"KWADRATY" marzyły mi się już od bardzo, bardzo dawna. A o czym konkretnie mowa?
Mówię o tym regale z IKEI:
|
Kallax - zdjęcie z sieci |
i o jego różnych wielkościach.
Po prostu jest cudowny.
Gdy połamał mi się drewniany regał na książki, byłam zmuszona wymienić go na nowy. Kilka dni głowienia się, jaki regał kupić. I wtedy Małż podpowiedział: "a może kupisz ten regał z Ikei, który tak bardzo Ci się podoba?"
Pomyślałam - a czymu by nie? Tylko, że jak kupię ten regał, to nie będzie mi pasować do reszty mebli w salonie.
I kolejny "głupi" pomysł - wymieniamy wszystkie meble.
Ślęczałam nad kartką z planem rozmieszczenia mebli i z ich kosztem zakupu (do tego dodatki typu: drzwiczki, szuflady, pudełka) i ślęczałam. Budżet niewielki, i nie wszystko dałoby radę kupić od razu. Do tego należało jeszcze doliczyć koszty transportu i czas potrzebny na wyjazd do najbliższego sklepu (ok.120km).
Brak czasu i dane konstrukcyjne mebli z Ikei (moje meble koniecznie miały stanąć na nóżkach), spowodowały, że zaczęłam rozważać zakup czegoś podobnego, ale w Castoramie.
|
Mixxit - zdjęcie z sieci |
Sami przyznacie, że niewiele się od siebie różnią.

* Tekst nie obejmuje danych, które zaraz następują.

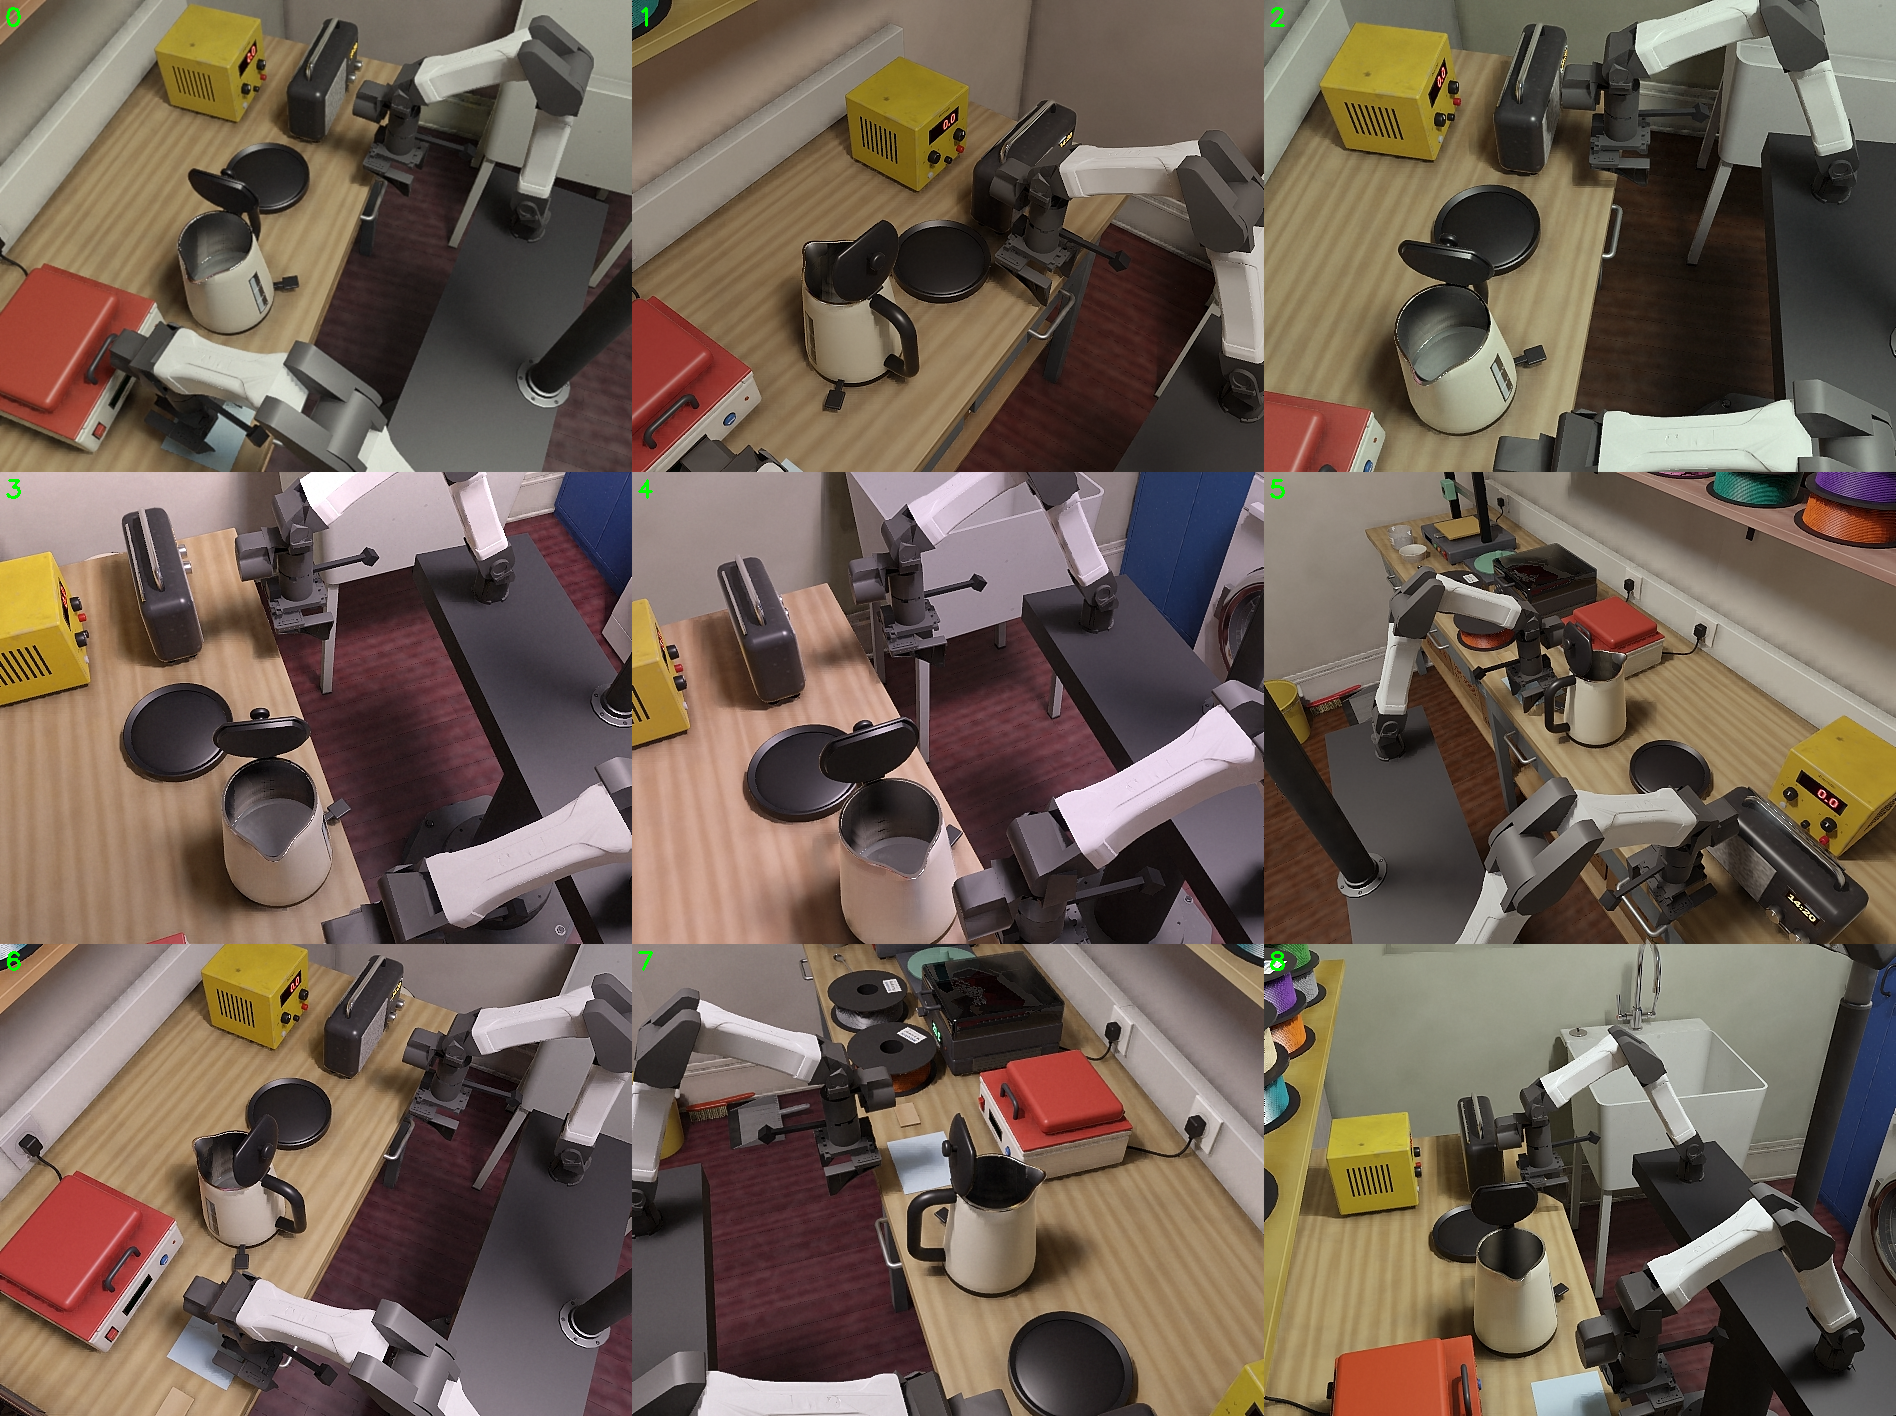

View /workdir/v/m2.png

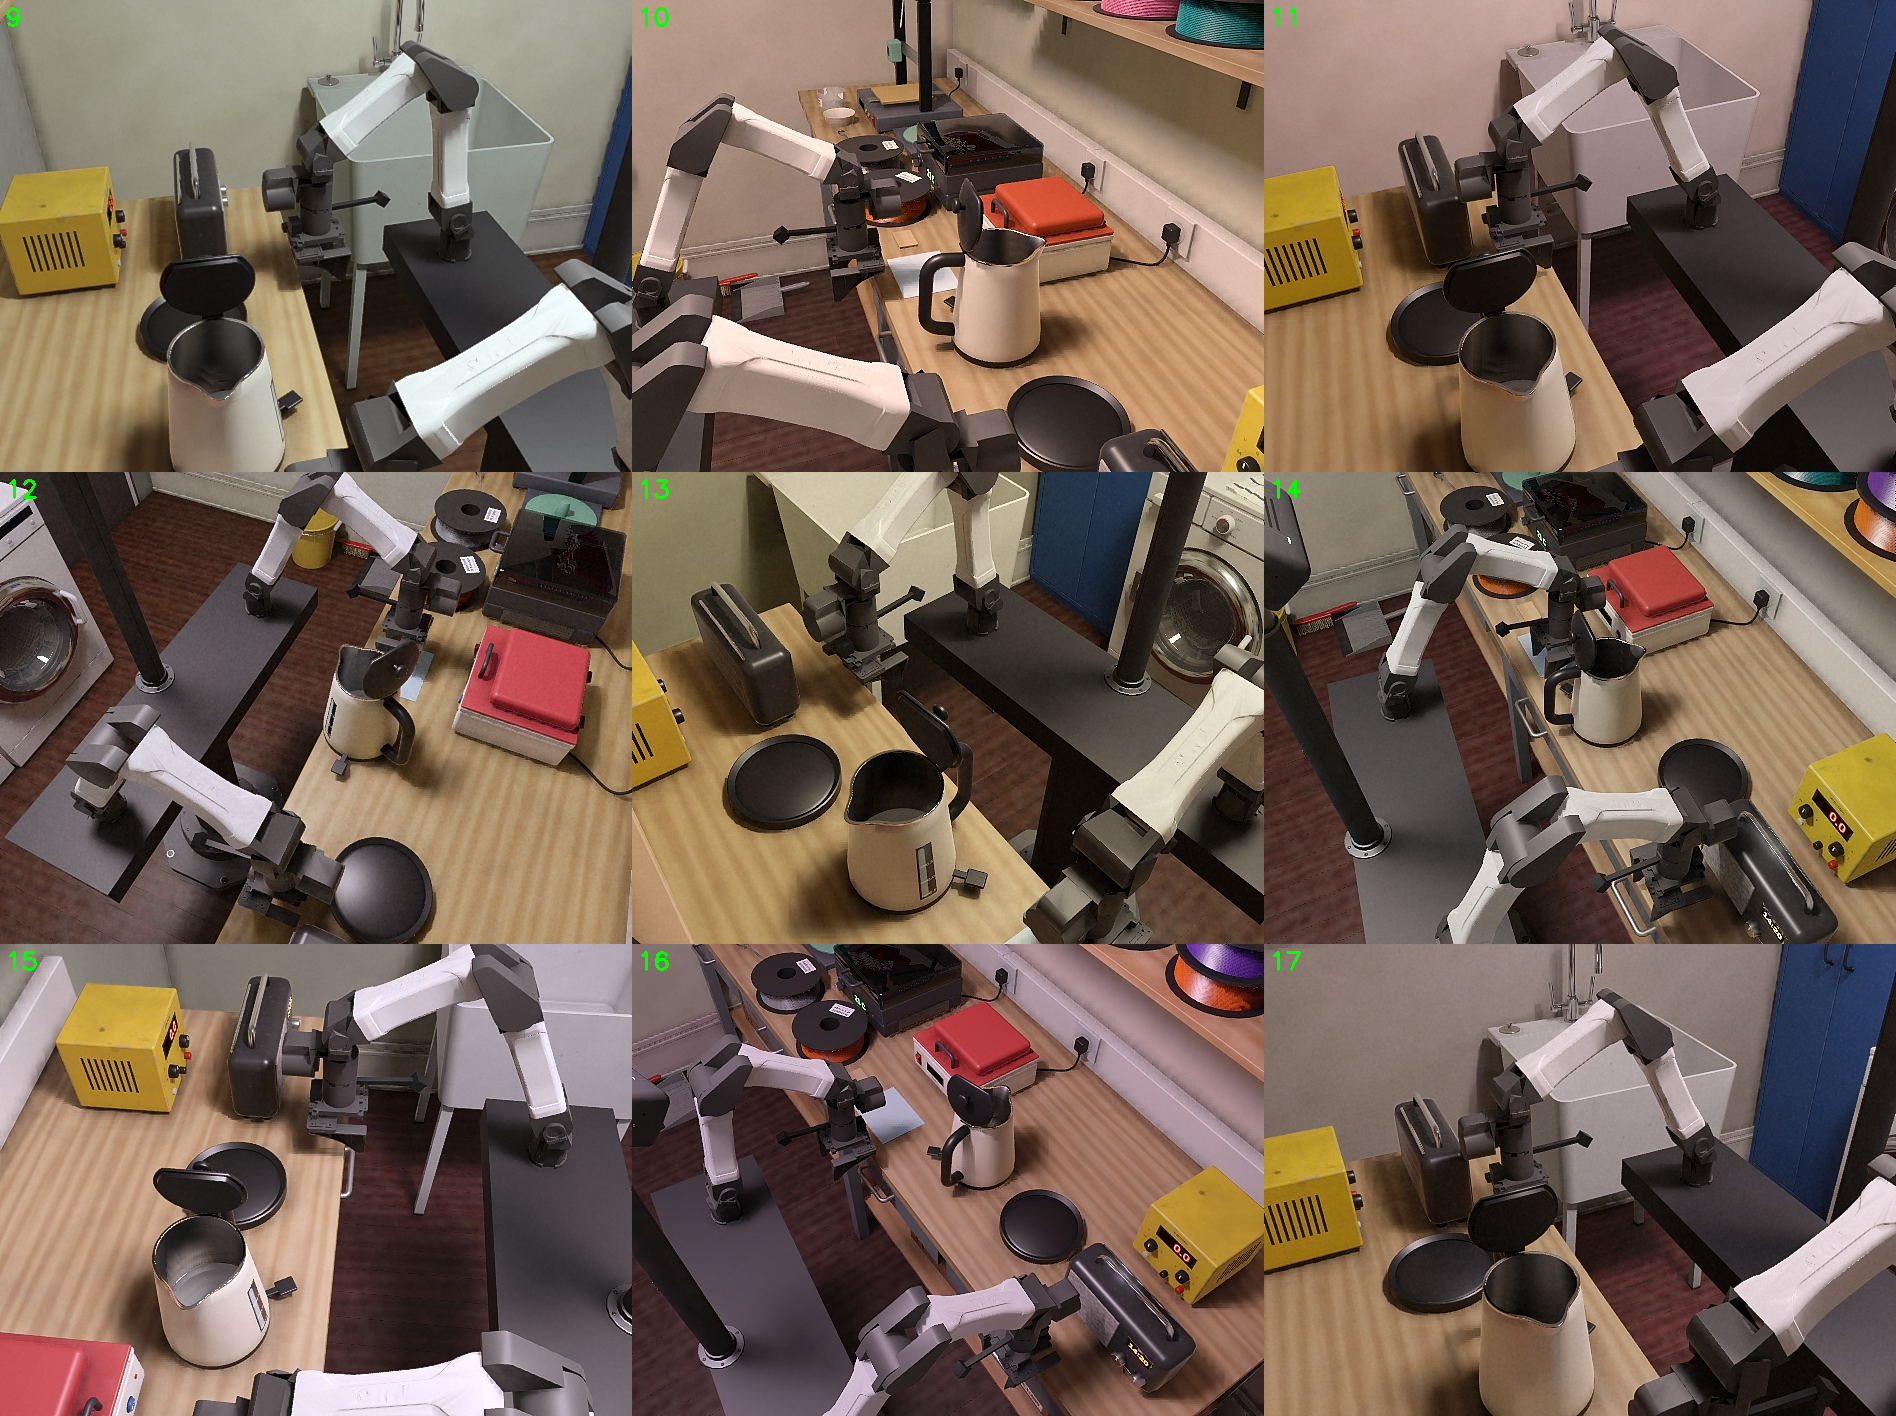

Owszem są różnice w wielkościach, w ilości dostępnych kolorów, ilości dodatków, czy wreszcie ceny. Różnią się też materiałem, z którego są wykonane.
Jednak jak porównacie poniższe zdjecia, to różnicy nie widać. Możliwość aranżacji obu systemów jest wręcz nieograniczona:
|
kallax (zdjęcie z sieci) |
|
kallax (zdjęcie z sieci) |
|
kallax (zdjęcie z sieci)
|
|
mixxit (zdjęcie z sieci) |
|
mixxit (zdjecie z sieci) |
|
mixxit (zdjęcie z sieci) |
|
mixxit (zdjęcie z sieci) |
|
mixxit (zdjecie z sieci) |
|
mixxit (zdjęcie z sieci) |
I znowu siadłam nad kartką papieru. I ponownie rozrysowywałam ustawienie mebli i ich koszty.
Po wszystkich podliczeniach i czasie jakim dysponuję wybór padł na Mixxit z Castoramy.
A teraz tadaaaaaaam...... moje nowe meble w salonie:
front szufladek i drzwiczek okleiłam okleiną w pepitkę
niestety musiałam kupić nóżki w dwóch różnych kolorach i wielkościach (w sklepie zabrakło nóżek)
front szufladki oklejony folią tablicową (po małym wypadku w czasie montażu)
Pomimo umieszczenia większej ilości mebli, niż było wcześnij salon stał się bardziej przestronny i jaśniejszy. O dziwo: udało mi się zmieścić wszystko to, co miałam w poprzednich meblach.
Wkrótce czeka mnie jeszcze odświeżenie ścian i salon będzie, jak z żurnala (lub bloga wnętrzarskiego).
Koszty: czy mam pisać ile mnie to kosztowało? Wiadomo, że meble do tanich nie należą, a jeśli przyjrzycie się zdjęciom i wejdziecie na stronę sklepu sami będziecie mogli sobie policzyć, jaki był koszt wymiany wszystkich mebli.